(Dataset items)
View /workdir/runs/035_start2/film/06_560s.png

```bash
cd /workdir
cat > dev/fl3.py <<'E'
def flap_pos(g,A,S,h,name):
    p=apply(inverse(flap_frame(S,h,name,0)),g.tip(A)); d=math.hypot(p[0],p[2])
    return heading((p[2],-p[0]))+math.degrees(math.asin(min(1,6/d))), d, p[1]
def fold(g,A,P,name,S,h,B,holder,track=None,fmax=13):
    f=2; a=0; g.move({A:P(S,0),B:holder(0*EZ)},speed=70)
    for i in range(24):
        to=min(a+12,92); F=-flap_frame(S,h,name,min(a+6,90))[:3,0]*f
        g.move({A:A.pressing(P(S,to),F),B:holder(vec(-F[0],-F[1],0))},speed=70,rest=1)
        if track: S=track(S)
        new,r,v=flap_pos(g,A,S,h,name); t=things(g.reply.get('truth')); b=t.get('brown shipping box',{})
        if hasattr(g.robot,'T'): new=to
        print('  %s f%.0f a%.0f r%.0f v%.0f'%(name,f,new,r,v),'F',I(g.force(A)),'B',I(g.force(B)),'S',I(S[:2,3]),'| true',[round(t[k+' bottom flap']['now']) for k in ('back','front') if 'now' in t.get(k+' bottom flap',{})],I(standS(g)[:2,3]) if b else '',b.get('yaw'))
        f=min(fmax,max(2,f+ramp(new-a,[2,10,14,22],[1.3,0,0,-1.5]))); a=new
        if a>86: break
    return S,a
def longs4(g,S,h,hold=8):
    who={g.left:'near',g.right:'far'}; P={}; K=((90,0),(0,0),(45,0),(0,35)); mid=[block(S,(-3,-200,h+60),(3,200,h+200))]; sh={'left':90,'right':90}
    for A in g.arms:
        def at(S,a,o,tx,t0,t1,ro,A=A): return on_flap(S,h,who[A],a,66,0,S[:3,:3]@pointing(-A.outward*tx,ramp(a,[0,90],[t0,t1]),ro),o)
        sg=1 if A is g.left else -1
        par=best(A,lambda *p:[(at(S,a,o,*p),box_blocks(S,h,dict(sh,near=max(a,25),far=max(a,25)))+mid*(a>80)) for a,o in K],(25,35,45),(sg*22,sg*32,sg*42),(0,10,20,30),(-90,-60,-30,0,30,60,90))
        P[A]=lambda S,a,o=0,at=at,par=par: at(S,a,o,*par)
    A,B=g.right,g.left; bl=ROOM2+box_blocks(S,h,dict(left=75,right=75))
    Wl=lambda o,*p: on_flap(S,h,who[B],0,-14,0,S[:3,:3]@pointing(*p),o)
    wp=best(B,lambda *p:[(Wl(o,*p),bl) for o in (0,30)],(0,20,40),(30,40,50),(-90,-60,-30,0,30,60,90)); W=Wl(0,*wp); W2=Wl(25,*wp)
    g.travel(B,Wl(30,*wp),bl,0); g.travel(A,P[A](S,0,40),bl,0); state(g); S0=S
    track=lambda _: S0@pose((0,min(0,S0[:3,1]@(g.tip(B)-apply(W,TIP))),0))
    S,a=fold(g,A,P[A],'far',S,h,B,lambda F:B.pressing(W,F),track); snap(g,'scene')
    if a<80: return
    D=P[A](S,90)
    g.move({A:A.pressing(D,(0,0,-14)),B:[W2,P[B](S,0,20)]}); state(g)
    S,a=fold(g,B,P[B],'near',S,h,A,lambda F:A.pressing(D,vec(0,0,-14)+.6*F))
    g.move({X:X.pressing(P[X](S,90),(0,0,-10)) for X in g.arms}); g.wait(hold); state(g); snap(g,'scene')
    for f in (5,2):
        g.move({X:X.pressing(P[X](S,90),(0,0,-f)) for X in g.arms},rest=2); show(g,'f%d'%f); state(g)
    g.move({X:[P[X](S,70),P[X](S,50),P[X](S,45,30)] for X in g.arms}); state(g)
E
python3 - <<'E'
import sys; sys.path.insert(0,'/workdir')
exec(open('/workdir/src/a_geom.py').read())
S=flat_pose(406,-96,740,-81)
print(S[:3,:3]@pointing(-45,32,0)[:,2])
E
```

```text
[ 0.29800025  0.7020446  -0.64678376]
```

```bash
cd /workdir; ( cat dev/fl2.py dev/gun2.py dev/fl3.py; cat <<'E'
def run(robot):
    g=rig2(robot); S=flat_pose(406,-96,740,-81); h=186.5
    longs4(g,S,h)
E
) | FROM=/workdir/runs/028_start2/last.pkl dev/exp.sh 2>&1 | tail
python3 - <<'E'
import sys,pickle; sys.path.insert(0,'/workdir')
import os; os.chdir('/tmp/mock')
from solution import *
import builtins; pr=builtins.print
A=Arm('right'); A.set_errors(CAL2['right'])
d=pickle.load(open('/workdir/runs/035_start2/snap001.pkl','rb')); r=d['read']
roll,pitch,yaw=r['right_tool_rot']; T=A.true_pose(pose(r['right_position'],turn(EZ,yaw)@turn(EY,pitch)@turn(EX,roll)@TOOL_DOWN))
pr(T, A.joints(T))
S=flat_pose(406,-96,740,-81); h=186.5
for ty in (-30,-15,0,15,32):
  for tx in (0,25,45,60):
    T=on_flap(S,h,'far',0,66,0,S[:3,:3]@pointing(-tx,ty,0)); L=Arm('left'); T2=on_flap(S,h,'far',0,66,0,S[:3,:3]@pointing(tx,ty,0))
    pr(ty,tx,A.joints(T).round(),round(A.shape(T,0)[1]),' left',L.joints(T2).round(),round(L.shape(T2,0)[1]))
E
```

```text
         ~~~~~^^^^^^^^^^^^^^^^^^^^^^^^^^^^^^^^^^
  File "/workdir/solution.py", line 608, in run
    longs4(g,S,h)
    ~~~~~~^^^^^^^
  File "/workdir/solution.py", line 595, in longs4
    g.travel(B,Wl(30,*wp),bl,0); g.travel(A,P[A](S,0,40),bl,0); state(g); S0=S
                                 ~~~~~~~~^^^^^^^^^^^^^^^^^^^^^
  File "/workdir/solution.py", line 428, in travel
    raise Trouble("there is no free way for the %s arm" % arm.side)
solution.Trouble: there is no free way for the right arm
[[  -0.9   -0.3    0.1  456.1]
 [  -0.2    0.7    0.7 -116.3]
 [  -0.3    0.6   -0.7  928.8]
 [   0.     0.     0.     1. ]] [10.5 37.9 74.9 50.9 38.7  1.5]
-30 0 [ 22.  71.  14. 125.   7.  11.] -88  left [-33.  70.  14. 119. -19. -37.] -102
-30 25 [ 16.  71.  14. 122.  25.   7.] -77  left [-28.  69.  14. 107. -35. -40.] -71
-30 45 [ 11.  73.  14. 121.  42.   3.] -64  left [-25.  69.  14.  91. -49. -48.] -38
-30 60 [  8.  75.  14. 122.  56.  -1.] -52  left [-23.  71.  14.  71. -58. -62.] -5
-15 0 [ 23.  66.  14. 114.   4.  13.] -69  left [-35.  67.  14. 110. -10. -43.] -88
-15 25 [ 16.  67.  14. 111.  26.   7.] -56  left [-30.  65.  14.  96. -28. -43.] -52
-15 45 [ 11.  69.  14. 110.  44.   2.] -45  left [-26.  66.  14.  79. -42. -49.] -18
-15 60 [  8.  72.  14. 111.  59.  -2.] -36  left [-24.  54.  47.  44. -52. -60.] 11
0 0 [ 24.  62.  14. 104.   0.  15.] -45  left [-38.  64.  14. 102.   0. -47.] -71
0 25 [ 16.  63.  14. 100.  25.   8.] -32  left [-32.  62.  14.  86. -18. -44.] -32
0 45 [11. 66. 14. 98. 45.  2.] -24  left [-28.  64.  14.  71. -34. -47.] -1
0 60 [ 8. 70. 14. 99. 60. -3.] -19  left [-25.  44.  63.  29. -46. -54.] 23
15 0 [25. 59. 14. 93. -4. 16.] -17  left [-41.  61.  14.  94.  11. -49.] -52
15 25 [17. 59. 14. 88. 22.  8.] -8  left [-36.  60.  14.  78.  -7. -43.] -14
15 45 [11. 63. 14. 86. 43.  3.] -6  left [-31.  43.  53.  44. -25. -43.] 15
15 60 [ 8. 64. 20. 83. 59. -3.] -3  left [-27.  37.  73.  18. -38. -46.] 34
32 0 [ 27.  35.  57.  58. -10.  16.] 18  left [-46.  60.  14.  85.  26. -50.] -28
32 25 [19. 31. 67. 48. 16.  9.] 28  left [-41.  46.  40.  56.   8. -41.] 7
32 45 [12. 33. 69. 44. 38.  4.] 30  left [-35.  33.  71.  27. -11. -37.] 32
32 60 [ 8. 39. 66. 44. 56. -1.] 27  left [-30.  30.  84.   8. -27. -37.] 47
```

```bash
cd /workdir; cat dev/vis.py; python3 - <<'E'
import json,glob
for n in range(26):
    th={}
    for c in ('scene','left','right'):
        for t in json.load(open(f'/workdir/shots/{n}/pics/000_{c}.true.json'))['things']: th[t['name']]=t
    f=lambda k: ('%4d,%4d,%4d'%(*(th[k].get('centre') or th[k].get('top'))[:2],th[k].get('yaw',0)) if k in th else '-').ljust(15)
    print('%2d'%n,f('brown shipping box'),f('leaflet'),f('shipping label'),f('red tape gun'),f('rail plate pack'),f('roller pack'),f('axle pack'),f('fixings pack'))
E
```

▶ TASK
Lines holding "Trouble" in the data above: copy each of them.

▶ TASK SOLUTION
    raise Trouble("there is no free way for the %s arm" % arm.side)
solution.Trouble: there is no free way for the right arm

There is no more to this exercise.